実技査閲で1年間学んだ騎乗技術の集大成を関係者に披露する研修生たち

 浦河町西舎の軽種馬育成調教センター=BTC=で10日、第36期生の育成調教技術者養成研修の修了式が行われた。全国から集まり共同生活で1年間研さんを重ねてきた17歳から23歳の男女16人が騎乗供覧を披露し、修了証書を受け取った。全員が日高を中心に軽種馬生産・育成牧場に就職が決まっている。

 日本中央競馬会=JRA=の外郭団体のBTCによる技術者養成研修は、世界に通じる強い馬づくりを目的に平成4年からスタート。10年度までは半年の研修、11年度から1年間になり、36期生を含め500人以上が研修を終え、馬産地の育成調教のレベルアップに貢献するホースマンとして活躍している。

 全寮制の共同生活をしながら、延べ407時間の騎乗訓練や128時間の実技と学科のほか、各牧場と隣接のJRA日高育成牧場で数回にわたる数週間の実習、札幌競馬場や門別競馬場、サラブレッドセールの見学、大手牧場の施設見学などを通し、馬の育成や調教、生産に必要な基礎技術や知識を学んできた。

 この日は修了式を前に、1周800㍍のBTCの屋外調教馬場で騎乗の実技査閲が行われ、駆け付けた父母や就職先の牧場関係者、来賓らが見守る中、1年間の厳しい訓練で身に付けた人馬一体となった騎乗技術を披露した。
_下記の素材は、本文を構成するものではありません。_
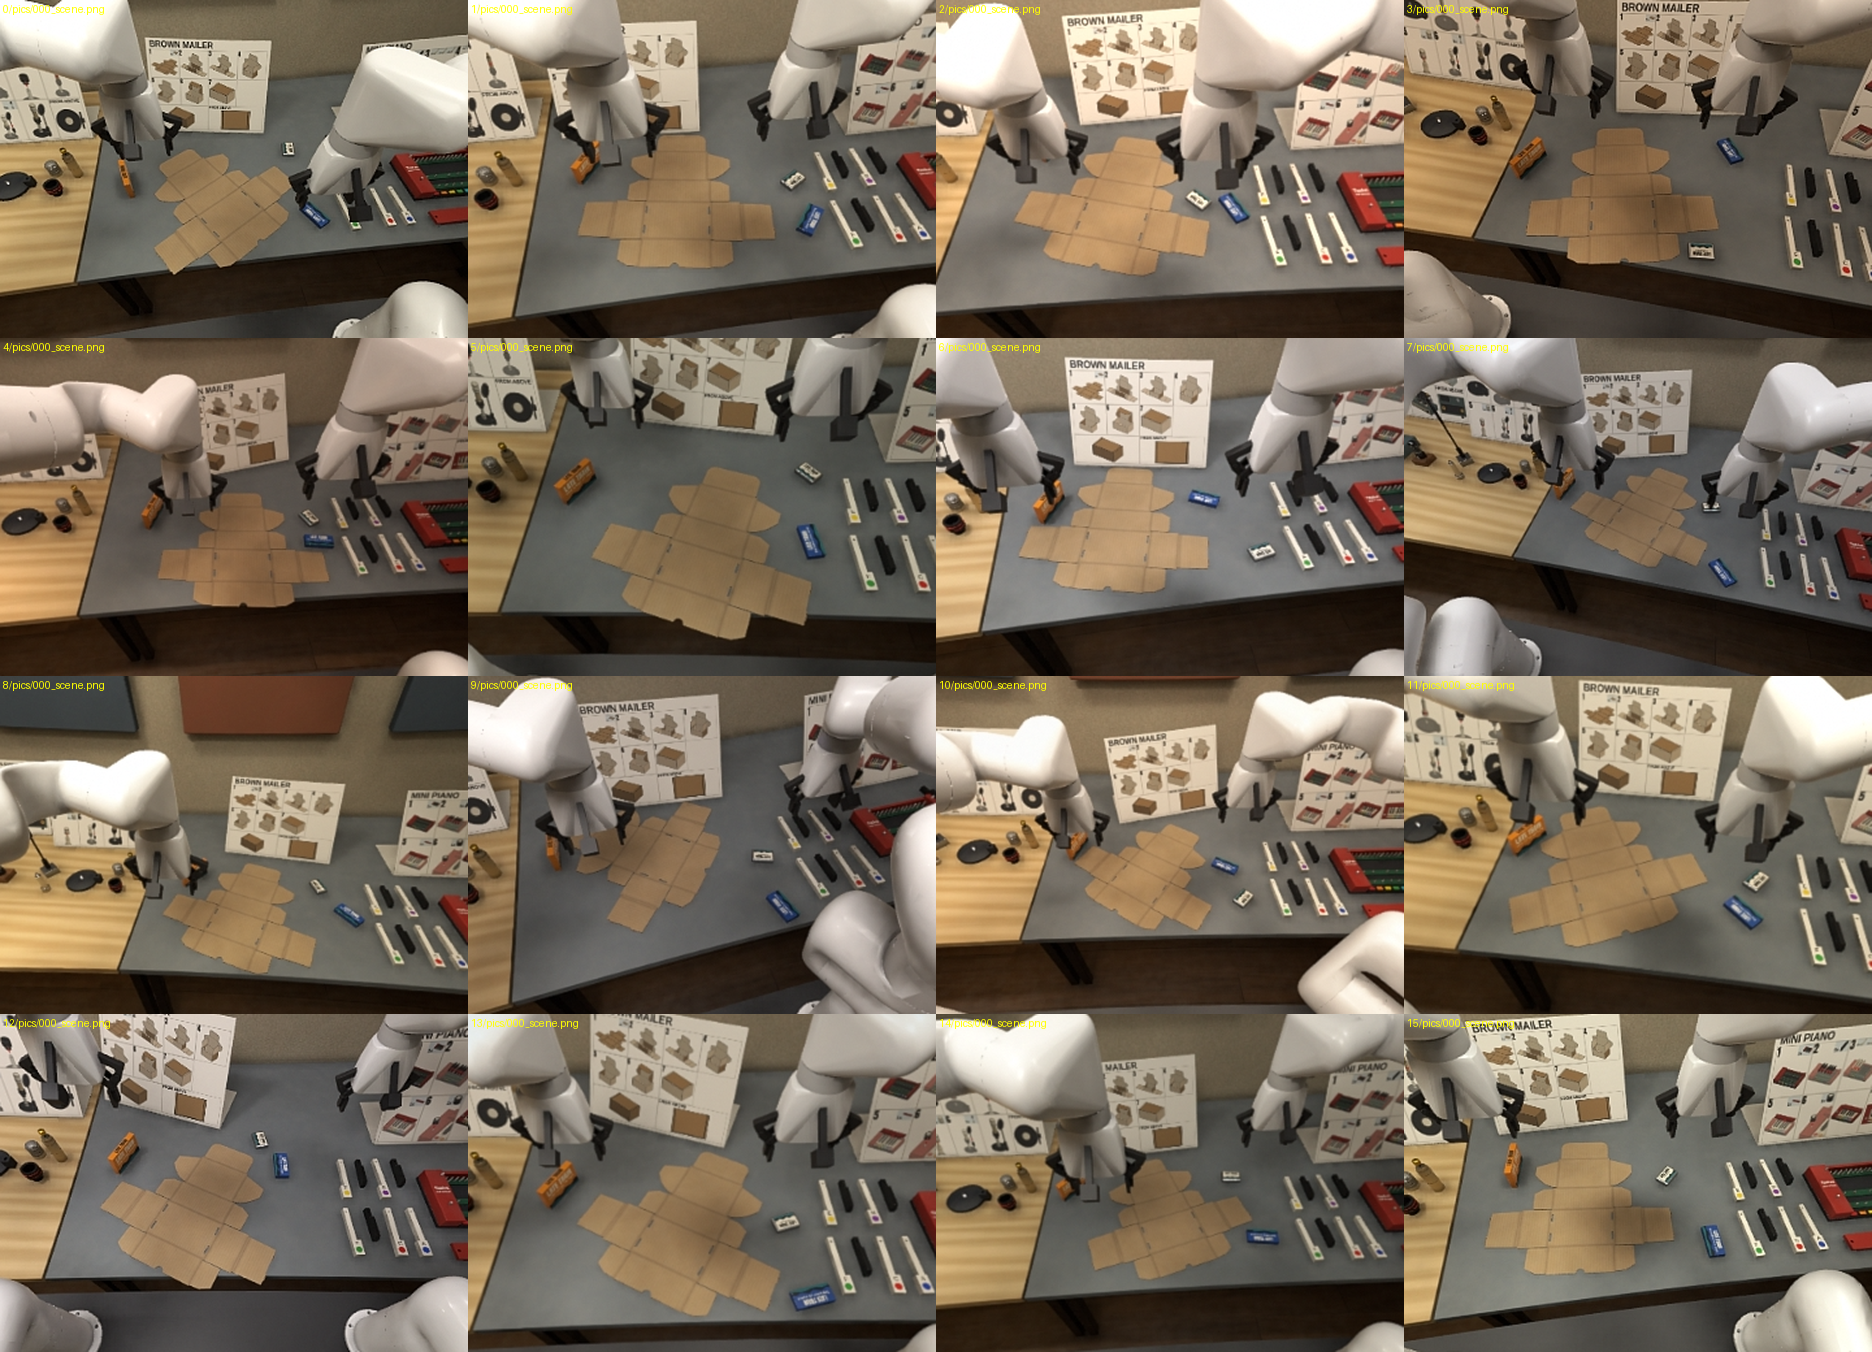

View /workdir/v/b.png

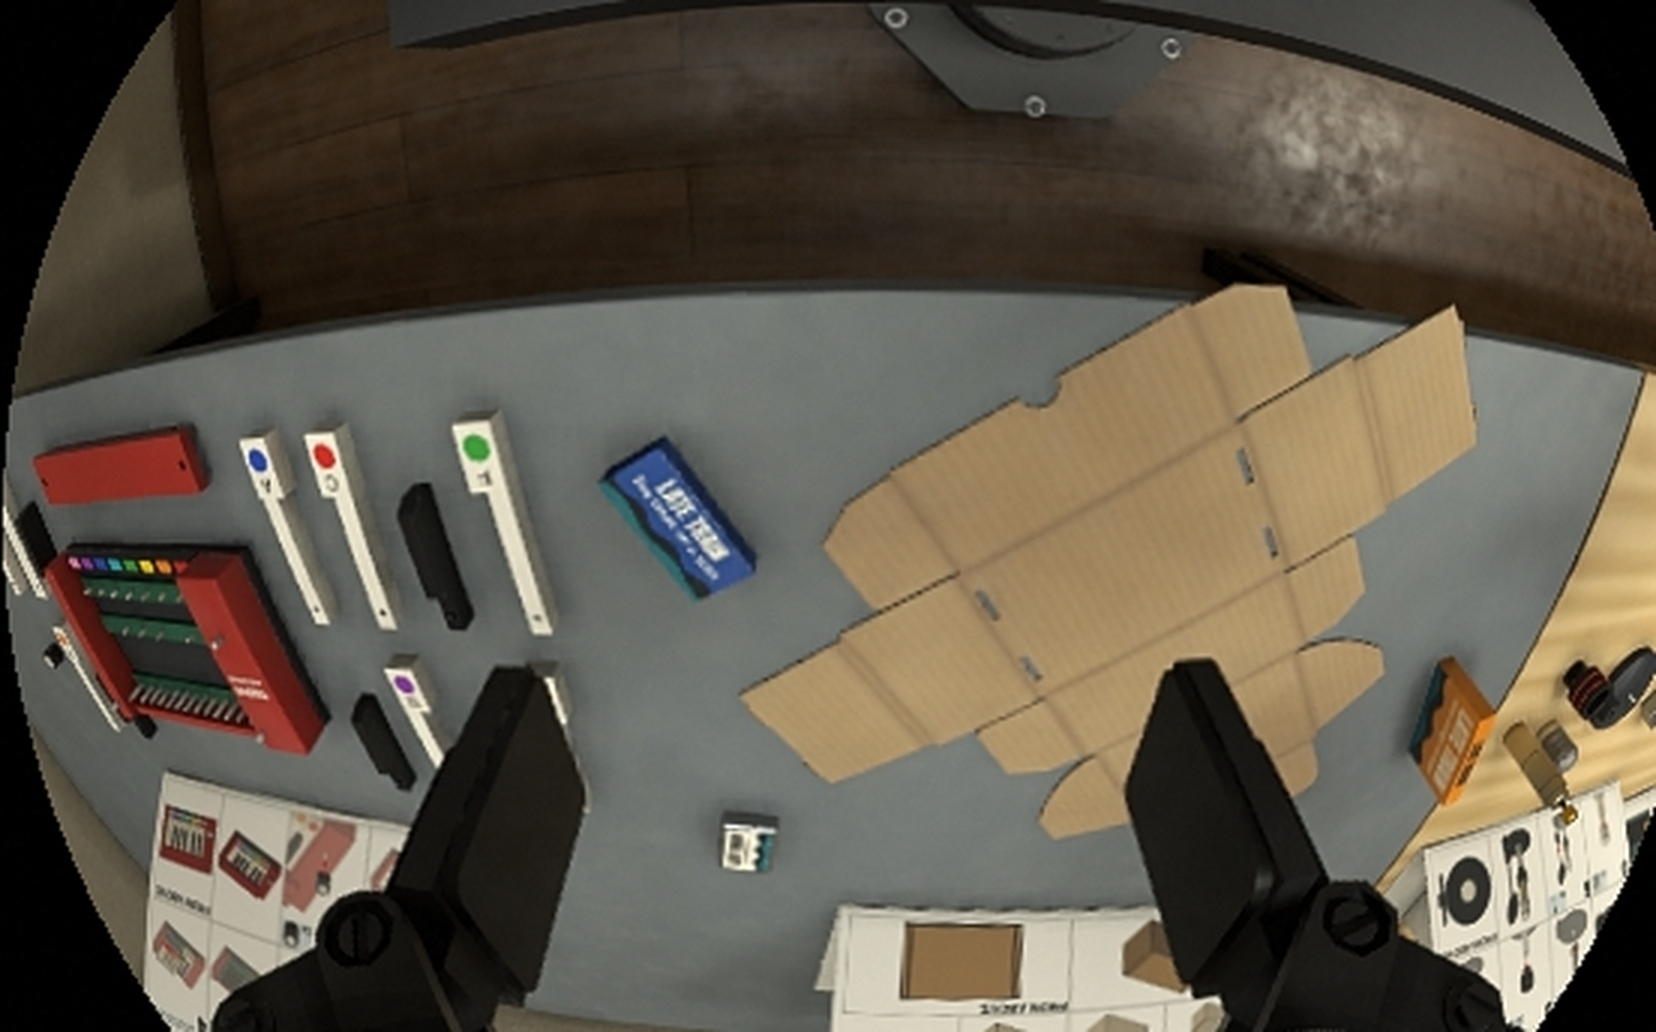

 軽種馬診療所で行われた修了式では、BTCの大平俊明理事長から一人ひとりに修了証書と記念品として研修生の名前入りゼッケンが贈られた。

 大平理事長は「皆さんは平成最後の修了生。昨年春に22人の研修生でスタートしたが、6人が途中リタイヤした。皆さんはこの1年間歯を食いしばり成長し、今は乗馬服がとても似合っている。まだホースマンとしては駆け出しだが、夢と目標をもって精進してほしい」と激励。

 日高振興局の斉藤譲二副局長、浦河町の池田拓町長、JRA日高育成牧場の高嶋民治場長の来賓3人も「世界で通じる馬づくりに向け、育成調教の最前線に立つことになる皆さんは、壁を乗り越え活躍してほしい」と祝辞を送った。

 研修生を代表し、日高町の木村牧場に就職する堀畑仁さん(京都府出身、19歳)が「教官や関係者の皆さんとともに、一番感謝したいのは教育用馬の馬たち。雑に乗ってもじっと我慢してくれた。私たちはやっとゲートインした所。目標となるゴール目指し、立派なホースマンになります」と決意を述べた。